Finally Wilson began to tell cops the details about his day of slaughter.

He said that he met Mrs. Griffin in a Main Street bar and took her to the Barclay Hotel where they registered as Mr. and Mrs. O.S. Wilson — not a very clever alias. Once in their room the pair continued to drink. Later Wilson would claim that he became enraged when Virgie asked for $20, but the truth was that he’d brought the butcher knife and razor with him to the room, he had intended to commit murder.

He started by choking her, then he stabbed her several times. For over an hour he sat naked on the bed with Virgie’s body and attempted to remove her arms and legs with a razor.

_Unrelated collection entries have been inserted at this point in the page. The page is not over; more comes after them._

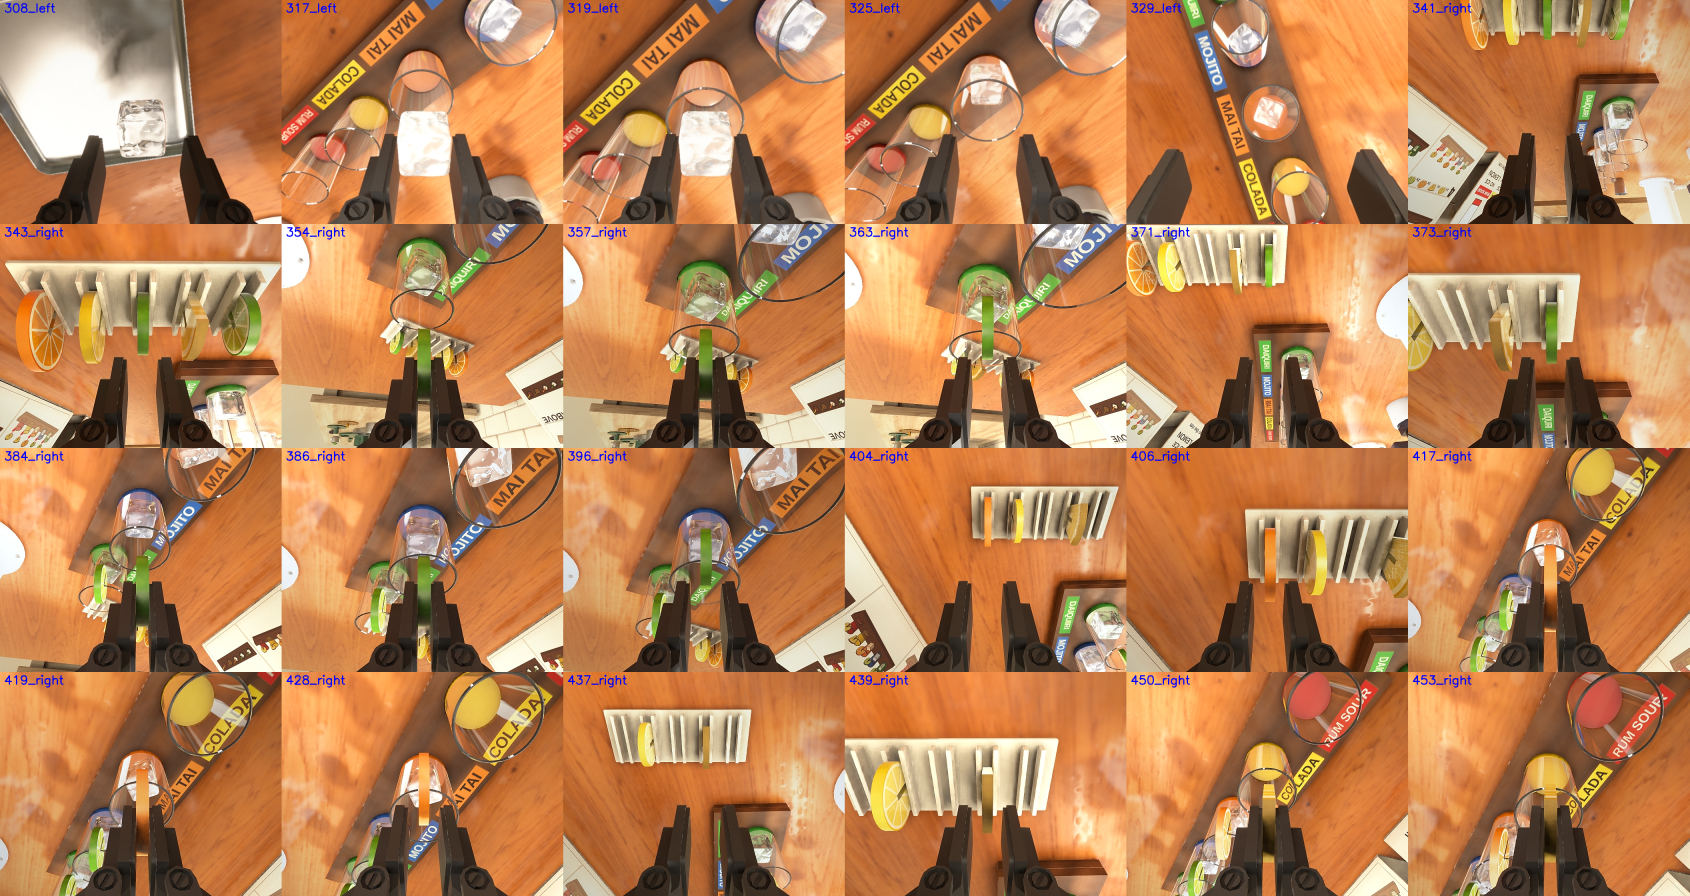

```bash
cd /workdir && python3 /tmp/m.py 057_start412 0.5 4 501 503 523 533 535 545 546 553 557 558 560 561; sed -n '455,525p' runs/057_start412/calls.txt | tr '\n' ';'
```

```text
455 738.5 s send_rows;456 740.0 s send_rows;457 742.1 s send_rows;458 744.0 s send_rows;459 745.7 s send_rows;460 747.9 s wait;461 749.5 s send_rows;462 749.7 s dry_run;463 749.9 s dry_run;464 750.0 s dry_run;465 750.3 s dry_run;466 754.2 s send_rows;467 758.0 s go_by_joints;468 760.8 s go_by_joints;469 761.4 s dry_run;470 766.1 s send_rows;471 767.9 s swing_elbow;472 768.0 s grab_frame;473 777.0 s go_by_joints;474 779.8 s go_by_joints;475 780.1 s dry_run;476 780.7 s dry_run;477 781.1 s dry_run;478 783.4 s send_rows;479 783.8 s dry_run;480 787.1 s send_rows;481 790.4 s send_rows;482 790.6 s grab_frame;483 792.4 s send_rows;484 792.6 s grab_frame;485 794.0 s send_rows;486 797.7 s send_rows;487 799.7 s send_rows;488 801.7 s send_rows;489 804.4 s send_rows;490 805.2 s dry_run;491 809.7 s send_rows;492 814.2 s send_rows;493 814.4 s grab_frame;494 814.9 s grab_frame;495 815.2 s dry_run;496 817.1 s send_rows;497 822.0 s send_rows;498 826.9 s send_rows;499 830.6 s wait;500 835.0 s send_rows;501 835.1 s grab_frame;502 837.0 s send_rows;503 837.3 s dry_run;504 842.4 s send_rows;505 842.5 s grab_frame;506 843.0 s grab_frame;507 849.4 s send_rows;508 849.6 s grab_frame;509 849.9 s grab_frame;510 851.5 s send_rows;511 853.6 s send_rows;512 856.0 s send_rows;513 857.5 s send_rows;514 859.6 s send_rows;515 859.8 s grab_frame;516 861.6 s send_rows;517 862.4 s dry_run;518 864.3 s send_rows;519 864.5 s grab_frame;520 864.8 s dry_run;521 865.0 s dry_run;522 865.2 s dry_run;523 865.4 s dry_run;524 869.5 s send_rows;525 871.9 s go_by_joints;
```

When he found it too difficult to carry out his planned dissections he left the room and went to a movie.

What film do you see after committing murder? Wilson walked over to the Million Dollar Theater at Broadway and Third where he saw The Walking Dead; also on the bill was Return of the Ape Man, but he couldn’t stay for a double feature, he had another urge to kill.

Poster - Walking Dead, The_04

Wilson’s second and final victim was Mrs. Lillian Johnson. Johnson was choked and stabbed just as Griffin had been, but this time Wilson bit off the dead woman’s nipple. He couldn’t recall if he swallowed it. Wilson’s reason for murdering Lillian was simple, he said he did it for “pure cussedness”.

Dr. J. Paul De River, Criminal Psychiatrist for L.A.P.D, interviewed Wilson right after the detectives had finished with him. In his book “The Sexual Criminal – A Psychoanalytical Study”, De River includes Wilson’s interview and a review of his case in the chapter on “Sadistic Homicide-Lust Murder” identifying Wilson as Case Study 116, K.

De River described Wilson in his report to the police:

“He was a necrophiliac and cannibalistic, all of which when summed up are the manifestations of the sado-masochistic complex.”

Before you rush out to buy a copy of of De River’s book be forewarned, the book was universally denounced, investigated by the Police Department, and I believe it was illegal to send it through the mail at one point.

Cops investigated Wilson for other unsolved homicides of women in L.A., one of which was the murder of Georgette Bauerdorf, and they would have loved to pin more killings on him but it wasn’t to be. He couldn’t be connected to any murders other than the two he committed on November 15, 1944.

Otto Stephen Wilson was found guilty of both slayings and sentenced to death. On September 20, 1946 he was executed in California’s gas chamber.